Llegaron a las estepas más rápidamente que en anteriores expediciones. Les habían precedido cuadrillas de prisioneros, momentáneamente liberados de sus condenas por hurto, homicidio u otra clase de delitos -por los que hasta entonces se pudrían en las mazmorras de Olar-, destinados ahora a allanar la vía que les conducía hacia el Este. «No debe desperdiciarse ni un solo brazo útil», había ordenado el Rey. Y así, mientras algunos veían en su gesto un Rey magnánimo, otros, más avisados, o que mejor le conocían, admiraban su sagacidad.

El antiguo pastor Atre -convertido en veterano Maestro de Armas- había quedado al cuidado de los Cachorros aún residentes en Olar, y su hermano Oci -o hijo, o quién sabe qué, pues jamás se puso en claro- seguía al cuidado de sus rebaños y caballerizas. Y partía Gudú con la satisfacción de conocer cuán escrupulosamente se cumplían todas sus órdenes. En su ausencia, como jefe supremo de la Corte Negra dejó al Barón Silu -con lo que colmó la vanidad de su hueca cabeza y se aseguró su lealtad, puesto que las importantes decisiones no partían de él, sino de sus adiestrados guerreros-. Suponiendo, cautamente, que las cosas marcharían por buen camino, su espíritu se alegraba al contemplar nuevamente el resplandor del sol naciente sobre la inmensa soledad de las estepas.

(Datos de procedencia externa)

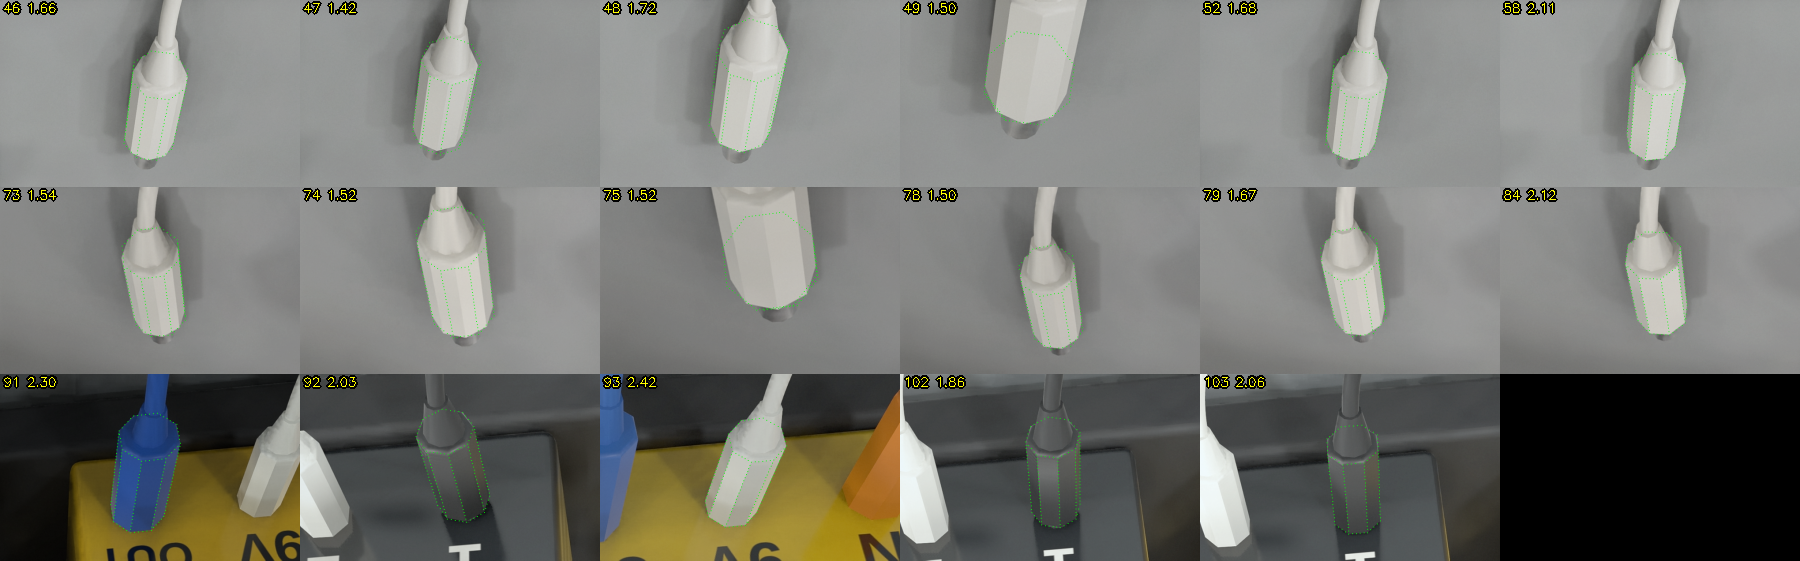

Allí, la vieja guarnición habíase convertido, con los años, en una ciudad donde residían las mujeres de los mercenarios y soldados, y los niños aún demasiado pequeños para ingresar en los Cachorros. Pacían por doquier los rebaños, se oían golpes de martillos y yunques en las fraguas, y abundaban las tiendas de suministros. «Existe una clase de hombre, especial, innumerable, aunque discreto e inagotable… Son gentes que aparecen de improviso, sin saber cómo ni de dónde, dispuestos a vender, a poner precio, a proveer, a dar y tomar, donde sea y como sea», reflexionó Gudú, a la vista de aquella discreta prosperidad.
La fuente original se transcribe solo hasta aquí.